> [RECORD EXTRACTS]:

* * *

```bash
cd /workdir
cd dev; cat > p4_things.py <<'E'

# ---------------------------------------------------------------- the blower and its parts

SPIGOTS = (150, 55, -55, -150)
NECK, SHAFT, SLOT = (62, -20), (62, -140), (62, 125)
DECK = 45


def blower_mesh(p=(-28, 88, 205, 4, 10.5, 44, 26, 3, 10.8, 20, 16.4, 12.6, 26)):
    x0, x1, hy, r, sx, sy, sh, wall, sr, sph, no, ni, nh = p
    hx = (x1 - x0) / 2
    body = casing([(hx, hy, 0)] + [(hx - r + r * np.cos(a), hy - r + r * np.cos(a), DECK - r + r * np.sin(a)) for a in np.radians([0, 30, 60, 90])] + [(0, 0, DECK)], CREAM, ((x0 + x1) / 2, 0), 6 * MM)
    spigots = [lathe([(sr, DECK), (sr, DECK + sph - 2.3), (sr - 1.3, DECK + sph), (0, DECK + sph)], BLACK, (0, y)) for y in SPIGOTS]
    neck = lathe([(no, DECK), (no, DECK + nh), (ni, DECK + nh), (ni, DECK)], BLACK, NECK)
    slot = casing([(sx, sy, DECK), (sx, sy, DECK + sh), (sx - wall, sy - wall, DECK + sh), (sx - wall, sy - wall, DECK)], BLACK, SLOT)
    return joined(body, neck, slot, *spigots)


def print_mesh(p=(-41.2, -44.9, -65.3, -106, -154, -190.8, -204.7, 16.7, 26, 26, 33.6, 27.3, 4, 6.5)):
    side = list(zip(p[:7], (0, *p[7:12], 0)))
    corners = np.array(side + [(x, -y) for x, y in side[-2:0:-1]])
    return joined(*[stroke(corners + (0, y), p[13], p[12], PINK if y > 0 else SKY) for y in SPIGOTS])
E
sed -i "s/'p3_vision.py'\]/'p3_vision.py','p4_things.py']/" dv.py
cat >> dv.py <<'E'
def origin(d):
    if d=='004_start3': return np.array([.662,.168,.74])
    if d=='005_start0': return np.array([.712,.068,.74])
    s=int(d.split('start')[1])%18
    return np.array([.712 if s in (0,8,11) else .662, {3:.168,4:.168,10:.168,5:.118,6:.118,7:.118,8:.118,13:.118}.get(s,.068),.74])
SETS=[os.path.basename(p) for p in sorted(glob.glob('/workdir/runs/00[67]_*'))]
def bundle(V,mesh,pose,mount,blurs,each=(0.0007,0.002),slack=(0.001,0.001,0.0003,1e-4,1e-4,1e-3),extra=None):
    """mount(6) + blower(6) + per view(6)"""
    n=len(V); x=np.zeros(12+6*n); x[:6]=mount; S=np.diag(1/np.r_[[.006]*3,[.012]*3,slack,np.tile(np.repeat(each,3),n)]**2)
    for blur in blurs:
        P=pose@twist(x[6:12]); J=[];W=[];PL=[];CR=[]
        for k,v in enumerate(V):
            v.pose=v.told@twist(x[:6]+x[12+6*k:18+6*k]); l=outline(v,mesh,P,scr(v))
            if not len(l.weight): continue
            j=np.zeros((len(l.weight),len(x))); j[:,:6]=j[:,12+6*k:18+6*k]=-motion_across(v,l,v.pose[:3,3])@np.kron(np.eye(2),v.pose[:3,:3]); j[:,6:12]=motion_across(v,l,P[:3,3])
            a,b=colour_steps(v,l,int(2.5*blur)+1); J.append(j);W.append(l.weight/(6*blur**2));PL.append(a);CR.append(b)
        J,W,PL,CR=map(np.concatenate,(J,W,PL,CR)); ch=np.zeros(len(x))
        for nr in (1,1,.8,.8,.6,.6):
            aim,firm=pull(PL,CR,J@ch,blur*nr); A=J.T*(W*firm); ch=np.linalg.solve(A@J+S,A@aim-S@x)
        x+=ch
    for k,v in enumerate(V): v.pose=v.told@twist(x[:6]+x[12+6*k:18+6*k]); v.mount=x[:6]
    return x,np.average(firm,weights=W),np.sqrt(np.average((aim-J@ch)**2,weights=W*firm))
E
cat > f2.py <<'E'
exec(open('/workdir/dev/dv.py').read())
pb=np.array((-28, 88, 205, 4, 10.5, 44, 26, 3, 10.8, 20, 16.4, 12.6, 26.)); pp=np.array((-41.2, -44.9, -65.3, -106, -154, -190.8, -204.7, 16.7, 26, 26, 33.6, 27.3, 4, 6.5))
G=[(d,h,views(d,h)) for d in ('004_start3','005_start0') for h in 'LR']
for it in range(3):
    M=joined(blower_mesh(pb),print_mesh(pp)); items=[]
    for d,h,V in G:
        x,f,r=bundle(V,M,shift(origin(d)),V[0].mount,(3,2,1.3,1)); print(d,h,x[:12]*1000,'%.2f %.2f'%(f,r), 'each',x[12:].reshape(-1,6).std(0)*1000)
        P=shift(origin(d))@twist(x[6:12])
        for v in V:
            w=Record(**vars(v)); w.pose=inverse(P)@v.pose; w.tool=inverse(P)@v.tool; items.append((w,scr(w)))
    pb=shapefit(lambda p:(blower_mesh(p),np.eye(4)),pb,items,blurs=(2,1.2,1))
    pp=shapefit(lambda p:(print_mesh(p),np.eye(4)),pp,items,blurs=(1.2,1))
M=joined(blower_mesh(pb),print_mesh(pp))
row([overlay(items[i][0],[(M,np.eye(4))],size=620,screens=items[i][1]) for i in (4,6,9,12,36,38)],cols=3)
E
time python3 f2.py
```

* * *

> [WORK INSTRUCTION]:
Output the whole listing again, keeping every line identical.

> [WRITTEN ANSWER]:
```bash
cd /workdir
cd dev; cat > p4_things.py <<'E'

# ---------------------------------------------------------------- the blower and its parts

SPIGOTS = (150, 55, -55, -150)
NECK, SHAFT, SLOT = (62, -20), (62, -140), (62, 125)
DECK = 45


def blower_mesh(p=(-28, 88, 205, 4, 10.5, 44, 26, 3, 10.8, 20, 16.4, 12.6, 26)):
    x0, x1, hy, r, sx, sy, sh, wall, sr, sph, no, ni, nh = p
    hx = (x1 - x0) / 2
    body = casing([(hx, hy, 0)] + [(hx - r + r * np.cos(a), hy - r + r * np.cos(a), DECK - r + r * np.sin(a)) for a in np.radians([0, 30, 60, 90])] + [(0, 0, DECK)], CREAM, ((x0 + x1) / 2, 0), 6 * MM)
    spigots = [lathe([(sr, DECK), (sr, DECK + sph - 2.3), (sr - 1.3, DECK + sph), (0, DECK + sph)], BLACK, (0, y)) for y in SPIGOTS]
    neck = lathe([(no, DECK), (no, DECK + nh), (ni, DECK + nh), (ni, DECK)], BLACK, NECK)
    slot = casing([(sx, sy, DECK), (sx, sy, DECK + sh), (sx - wall, sy - wall, DECK + sh), (sx - wall, sy - wall, DECK)], BLACK, SLOT)
    return joined(body, neck, slot, *spigots)


def print_mesh(p=(-41.2, -44.9, -65.3, -106, -154, -190.8, -204.7, 16.7, 26, 26, 33.6, 27.3, 4, 6.5)):
    side = list(zip(p[:7], (0, *p[7:12], 0)))
    corners = np.array(side + [(x, -y) for x, y in side[-2:0:-1]])
    return joined(*[stroke(corners + (0, y), p[13], p[12], PINK if y > 0 else SKY) for y in SPIGOTS])
E
sed -i "s/'p3_vision.py'\]/'p3_vision.py','p4_things.py']/" dv.py
cat >> dv.py <<'E'
def origin(d):
    if d=='004_start3': return np.array([.662,.168,.74])
    if d=='005_start0': return np.array([.712,.068,.74])
    s=int(d.split('start')[1])%18
    return np.array([.712 if s in (0,8,11) else .662, {3:.168,4:.168,10:.168,5:.118,6:.118,7:.118,8:.118,13:.118}.get(s,.068),.74])
SETS=[os.path.basename(p) for p in sorted(glob.glob('/workdir/runs/00[67]_*'))]
def bundle(V,mesh,pose,mount,blurs,each=(0.0007,0.002),slack=(0.001,0.001,0.0003,1e-4,1e-4,1e-3),extra=None):
    """mount(6) + blower(6) + per view(6)"""
    n=len(V); x=np.zeros(12+6*n); x[:6]=mount; S=np.diag(1/np.r_[[.006]*3,[.012]*3,slack,np.tile(np.repeat(each,3),n)]**2)
    for blur in blurs:
        P=pose@twist(x[6:12]); J=[];W=[];PL=[];CR=[]
        for k,v in enumerate(V):
            v.pose=v.told@twist(x[:6]+x[12+6*k:18+6*k]); l=outline(v,mesh,P,scr(v))
            if not len(l.weight): continue
            j=np.zeros((len(l.weight),len(x))); j[:,:6]=j[:,12+6*k:18+6*k]=-motion_across(v,l,v.pose[:3,3])@np.kron(np.eye(2),v.pose[:3,:3]); j[:,6:12]=motion_across(v,l,P[:3,3])
            a,b=colour_steps(v,l,int(2.5*blur)+1); J.append(j);W.append(l.weight/(6*blur**2));PL.append(a);CR.append(b)
        J,W,PL,CR=map(np.concatenate,(J,W,PL,CR)); ch=np.zeros(len(x))
        for nr in (1,1,.8,.8,.6,.6):
            aim,firm=pull(PL,CR,J@ch,blur*nr); A=J.T*(W*firm); ch=np.linalg.solve(A@J+S,A@aim-S@x)
        x+=ch
    for k,v in enumerate(V): v.pose=v.told@twist(x[:6]+x[12+6*k:18+6*k]); v.mount=x[:6]
    return x,np.average(firm,weights=W),np.sqrt(np.average((aim-J@ch)**2,weights=W*firm))
E
cat > f2.py <<'E'
exec(open('/workdir/dev/dv.py').read())
pb=np.array((-28, 88, 205, 4, 10.5, 44, 26, 3, 10.8, 20, 16.4, 12.6, 26.)); pp=np.array((-41.2, -44.9, -65.3, -106, -154, -190.8, -204.7, 16.7, 26, 26, 33.6, 27.3, 4, 6.5))
G=[(d,h,views(d,h)) for d in ('004_start3','005_start0') for h in 'LR']
for it in range(3):
    M=joined(blower_mesh(pb),print_mesh(pp)); items=[]
    for d,h,V in G:
        x,f,r=bundle(V,M,shift(origin(d)),V[0].mount,(3,2,1.3,1)); print(d,h,x[:12]*1000,'%.2f %.2f'%(f,r), 'each',x[12:].reshape(-1,6).std(0)*1000)
        P=shift(origin(d))@twist(x[6:12])
        for v in V:
            w=Record(**vars(v)); w.pose=inverse(P)@v.pose; w.tool=inverse(P)@v.tool; items.append((w,scr(w)))
    pb=shapefit(lambda p:(blower_mesh(p),np.eye(4)),pb,items,blurs=(2,1.2,1))
    pp=shapefit(lambda p:(print_mesh(p),np.eye(4)),pp,items,blurs=(1.2,1))
M=joined(blower_mesh(pb),print_mesh(pp))
row([overlay(items[i][0],[(M,np.eye(4))],size=620,screens=items[i][1]) for i in (4,6,9,12,36,38)],cols=3)
E
time python3 f2.py
```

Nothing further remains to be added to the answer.